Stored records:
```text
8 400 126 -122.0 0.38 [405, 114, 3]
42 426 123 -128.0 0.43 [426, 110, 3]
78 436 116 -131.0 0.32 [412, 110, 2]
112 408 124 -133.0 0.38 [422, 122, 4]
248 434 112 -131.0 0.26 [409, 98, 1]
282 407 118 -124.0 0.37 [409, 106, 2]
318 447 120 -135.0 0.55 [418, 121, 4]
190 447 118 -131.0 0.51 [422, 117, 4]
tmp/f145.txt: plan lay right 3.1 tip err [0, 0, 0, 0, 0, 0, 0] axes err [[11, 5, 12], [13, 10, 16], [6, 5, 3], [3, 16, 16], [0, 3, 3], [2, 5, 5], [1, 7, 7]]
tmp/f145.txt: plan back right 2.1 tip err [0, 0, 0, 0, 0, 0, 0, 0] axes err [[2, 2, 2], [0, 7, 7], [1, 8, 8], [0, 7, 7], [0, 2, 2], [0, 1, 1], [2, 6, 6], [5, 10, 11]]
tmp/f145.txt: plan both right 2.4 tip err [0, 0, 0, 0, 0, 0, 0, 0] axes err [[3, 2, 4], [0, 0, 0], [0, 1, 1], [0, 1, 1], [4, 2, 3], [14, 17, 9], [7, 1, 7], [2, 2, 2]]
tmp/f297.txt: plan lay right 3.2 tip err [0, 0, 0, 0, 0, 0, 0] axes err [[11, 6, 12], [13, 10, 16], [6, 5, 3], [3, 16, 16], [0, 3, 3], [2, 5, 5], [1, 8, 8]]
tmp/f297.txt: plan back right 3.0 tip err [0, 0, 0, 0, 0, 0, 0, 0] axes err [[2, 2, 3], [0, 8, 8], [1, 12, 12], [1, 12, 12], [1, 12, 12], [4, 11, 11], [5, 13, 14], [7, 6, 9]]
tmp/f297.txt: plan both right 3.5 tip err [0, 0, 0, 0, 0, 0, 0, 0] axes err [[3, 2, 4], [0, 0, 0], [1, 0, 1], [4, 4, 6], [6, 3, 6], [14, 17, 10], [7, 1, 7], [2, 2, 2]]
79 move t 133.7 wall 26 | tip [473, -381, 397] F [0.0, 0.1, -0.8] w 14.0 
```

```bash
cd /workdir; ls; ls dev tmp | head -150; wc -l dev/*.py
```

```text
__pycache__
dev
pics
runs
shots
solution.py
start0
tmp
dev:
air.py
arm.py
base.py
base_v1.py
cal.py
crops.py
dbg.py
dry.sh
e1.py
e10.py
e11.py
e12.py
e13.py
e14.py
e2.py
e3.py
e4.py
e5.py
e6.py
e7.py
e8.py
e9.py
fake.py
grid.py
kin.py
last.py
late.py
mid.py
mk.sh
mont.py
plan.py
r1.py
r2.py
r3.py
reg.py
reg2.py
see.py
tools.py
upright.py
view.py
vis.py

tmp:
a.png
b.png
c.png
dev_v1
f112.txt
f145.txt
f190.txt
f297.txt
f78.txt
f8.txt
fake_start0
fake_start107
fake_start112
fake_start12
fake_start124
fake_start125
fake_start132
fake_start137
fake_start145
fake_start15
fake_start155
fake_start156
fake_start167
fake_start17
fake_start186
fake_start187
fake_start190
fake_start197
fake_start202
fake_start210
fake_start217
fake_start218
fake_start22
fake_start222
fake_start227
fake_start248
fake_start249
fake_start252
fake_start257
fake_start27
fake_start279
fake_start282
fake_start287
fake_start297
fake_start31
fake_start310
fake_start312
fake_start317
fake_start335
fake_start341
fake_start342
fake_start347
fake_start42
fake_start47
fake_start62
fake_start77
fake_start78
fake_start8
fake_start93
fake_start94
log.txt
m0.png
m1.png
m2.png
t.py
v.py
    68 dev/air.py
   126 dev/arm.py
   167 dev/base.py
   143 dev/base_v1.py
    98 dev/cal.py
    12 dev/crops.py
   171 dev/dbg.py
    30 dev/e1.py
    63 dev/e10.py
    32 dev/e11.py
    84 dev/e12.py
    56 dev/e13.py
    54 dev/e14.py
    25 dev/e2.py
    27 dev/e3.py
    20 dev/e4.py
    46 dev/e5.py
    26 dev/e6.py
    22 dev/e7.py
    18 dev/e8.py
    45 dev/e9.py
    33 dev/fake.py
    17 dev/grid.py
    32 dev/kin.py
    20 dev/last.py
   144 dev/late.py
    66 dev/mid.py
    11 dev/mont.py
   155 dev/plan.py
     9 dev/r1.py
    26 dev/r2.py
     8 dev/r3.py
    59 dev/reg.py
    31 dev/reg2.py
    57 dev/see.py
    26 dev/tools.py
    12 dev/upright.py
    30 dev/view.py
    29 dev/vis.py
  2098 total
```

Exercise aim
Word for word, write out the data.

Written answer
```text
8 400 126 -122.0 0.38 [405, 114, 3]
42 426 123 -128.0 0.43 [426, 110, 3]
78 436 116 -131.0 0.32 [412, 110, 2]
112 408 124 -133.0 0.38 [422, 122, 4]
248 434 112 -131.0 0.26 [409, 98, 1]
282 407 118 -124.0 0.37 [409, 106, 2]
318 447 120 -135.0 0.55 [418, 121, 4]
190 447 118 -131.0 0.51 [422, 117, 4]
tmp/f145.txt: plan lay right 3.1 tip err [0, 0, 0, 0, 0, 0, 0] axes err [[11, 5, 12], [13, 10, 16], [6, 5, 3], [3, 16, 16], [0, 3, 3], [2, 5, 5], [1, 7, 7]]
tmp/f145.txt: plan back right 2.1 tip err [0, 0, 0, 0, 0, 0, 0, 0] axes err [[2, 2, 2], [0, 7, 7], [1, 8, 8], [0, 7, 7], [0, 2, 2], [0, 1, 1], [2, 6, 6], [5, 10, 11]]
tmp/f145.txt: plan both right 2.4 tip err [0, 0, 0, 0, 0, 0, 0, 0] axes err [[3, 2, 4], [0, 0, 0], [0, 1, 1], [0, 1, 1], [4, 2, 3], [14, 17, 9], [7, 1, 7], [2, 2, 2]]
tmp/f297.txt: plan lay right 3.2 tip err [0, 0, 0, 0, 0, 0, 0] axes err [[11, 6, 12], [13, 10, 16], [6, 5, 3], [3, 16, 16], [0, 3, 3], [2, 5, 5], [1, 8, 8]]
tmp/f297.txt: plan back right 3.0 tip err [0, 0, 0, 0, 0, 0, 0, 0] axes err [[2, 2, 3], [0, 8, 8], [1, 12, 12], [1, 12, 12], [1, 12, 12], [4, 11, 11], [5, 13, 14], [7, 6, 9]]
tmp/f297.txt: plan both right 3.5 tip err [0, 0, 0, 0, 0, 0, 0, 0] axes err [[3, 2, 4], [0, 0, 0], [1, 0, 1], [4, 4, 6], [6, 3, 6], [14, 17, 10], [7, 1, 7], [2, 2, 2]]
79 move t 133.7 wall 26 | tip [473, -381, 397] F [0.0, 0.1, -0.8] w 14.0 
```

```bash
cd /workdir; ls; ls dev tmp | head -150; wc -l dev/*.py
```

```text
__pycache__
dev
pics
runs
shots
solution.py
start0
tmp
dev:
air.py
arm.py
base.py
base_v1.py
cal.py
crops.py
dbg.py
dry.sh
e1.py
e10.py
e11.py
e12.py
e13.py
e14.py
e2.py
e3.py
e4.py
e5.py
e6.py
e7.py
e8.py
e9.py
fake.py
grid.py
kin.py
last.py
late.py
mid.py
mk.sh
mont.py
plan.py
r1.py
r2.py
r3.py
reg.py
reg2.py
see.py
tools.py
upright.py
view.py
vis.py

tmp:
a.png
b.png
c.png
dev_v1
f112.txt
f145.txt
f190.txt
f297.txt
f78.txt
f8.txt
fake_start0
fake_start107
fake_start112
fake_start12
fake_start124
fake_start125
fake_start132
fake_start137
fake_start145
fake_start15
fake_start155
fake_start156
fake_start167
fake_start17
fake_start186
fake_start187
fake_start190
fake_start197
fake_start202
fake_start210
fake_start217
fake_start218
fake_start22
fake_start222
fake_start227
fake_start248
fake_start249
fake_start252
fake_start257
fake_start27
fake_start279
fake_start282
fake_start287
fake_start297
fake_start31
fake_start310
fake_start312
fake_start317
fake_start335
fake_start341
fake_start342
fake_start347
fake_start42
fake_start47
fake_start62
fake_start77
fake_start78
fake_start8
fake_start93
fake_start94
log.txt
m0.png
m1.png
m2.png
t.py
v.py
    68 dev/air.py
   126 dev/arm.py
   167 dev/base.py
   143 dev/base_v1.py
    98 dev/cal.py
    12 dev/crops.py
   171 dev/dbg.py
    30 dev/e1.py
    63 dev/e10.py
    32 dev/e11.py
    84 dev/e12.py
    56 dev/e13.py
    54 dev/e14.py
    25 dev/e2.py
    27 dev/e3.py
    20 dev/e4.py
    46 dev/e5.py
    26 dev/e6.py
    22 dev/e7.py
    18 dev/e8.py
    45 dev/e9.py
    33 dev/fake.py
    17 dev/grid.py
    32 dev/kin.py
    20 dev/last.py
   144 dev/late.py
    66 dev/mid.py
    11 dev/mont.py
   155 dev/plan.py
     9 dev/r1.py
    26 dev/r2.py
     8 dev/r3.py
    59 dev/reg.py
    31 dev/reg2.py
    57 dev/see.py
    26 dev/tools.py
    12 dev/upright.py
    30 dev/view.py
    29 dev/vis.py
  2098 total
```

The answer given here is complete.